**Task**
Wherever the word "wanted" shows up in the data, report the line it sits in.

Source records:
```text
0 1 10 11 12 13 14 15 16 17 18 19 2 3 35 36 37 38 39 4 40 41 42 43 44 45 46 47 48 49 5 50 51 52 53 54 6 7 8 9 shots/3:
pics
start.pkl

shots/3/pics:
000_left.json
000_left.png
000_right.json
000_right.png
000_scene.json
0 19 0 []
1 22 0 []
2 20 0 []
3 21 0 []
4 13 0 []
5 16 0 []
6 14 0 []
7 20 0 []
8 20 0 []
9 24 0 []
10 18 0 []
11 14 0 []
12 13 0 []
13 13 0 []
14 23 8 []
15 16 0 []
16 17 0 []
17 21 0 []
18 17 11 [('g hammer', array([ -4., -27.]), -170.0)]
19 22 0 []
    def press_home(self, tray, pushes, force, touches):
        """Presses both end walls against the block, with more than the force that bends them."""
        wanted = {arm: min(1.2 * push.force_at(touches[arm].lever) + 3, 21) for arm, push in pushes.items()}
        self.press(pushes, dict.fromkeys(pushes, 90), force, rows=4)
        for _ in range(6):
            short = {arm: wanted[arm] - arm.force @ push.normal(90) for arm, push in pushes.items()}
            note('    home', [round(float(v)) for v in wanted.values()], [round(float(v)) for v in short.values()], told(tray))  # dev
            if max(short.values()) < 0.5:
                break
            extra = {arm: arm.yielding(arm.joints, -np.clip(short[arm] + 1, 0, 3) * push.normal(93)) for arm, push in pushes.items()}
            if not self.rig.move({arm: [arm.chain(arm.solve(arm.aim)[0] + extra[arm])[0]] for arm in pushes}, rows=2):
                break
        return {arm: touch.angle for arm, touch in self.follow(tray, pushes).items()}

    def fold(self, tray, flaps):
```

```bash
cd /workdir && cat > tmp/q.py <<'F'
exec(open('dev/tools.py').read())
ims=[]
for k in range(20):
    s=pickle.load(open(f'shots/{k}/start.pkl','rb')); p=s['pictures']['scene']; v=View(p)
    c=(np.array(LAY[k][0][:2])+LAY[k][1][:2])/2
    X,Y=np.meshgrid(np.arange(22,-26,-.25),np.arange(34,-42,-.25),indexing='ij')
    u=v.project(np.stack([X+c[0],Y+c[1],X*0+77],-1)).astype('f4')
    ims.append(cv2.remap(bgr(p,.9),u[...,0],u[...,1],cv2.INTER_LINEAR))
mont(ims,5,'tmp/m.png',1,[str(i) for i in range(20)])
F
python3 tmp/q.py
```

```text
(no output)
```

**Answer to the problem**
        wanted = {arm: min(1.2 * push.force_at(touches[arm].lever) + 3, 21) for arm, push in pushes.items()}
            short = {arm: wanted[arm] - arm.force @ push.normal(90) for arm, push in pushes.items()}
            note('    home', [round(float(v)) for v in wanted.values()], [round(float(v)) for v in short.values()], told(tray))  # dev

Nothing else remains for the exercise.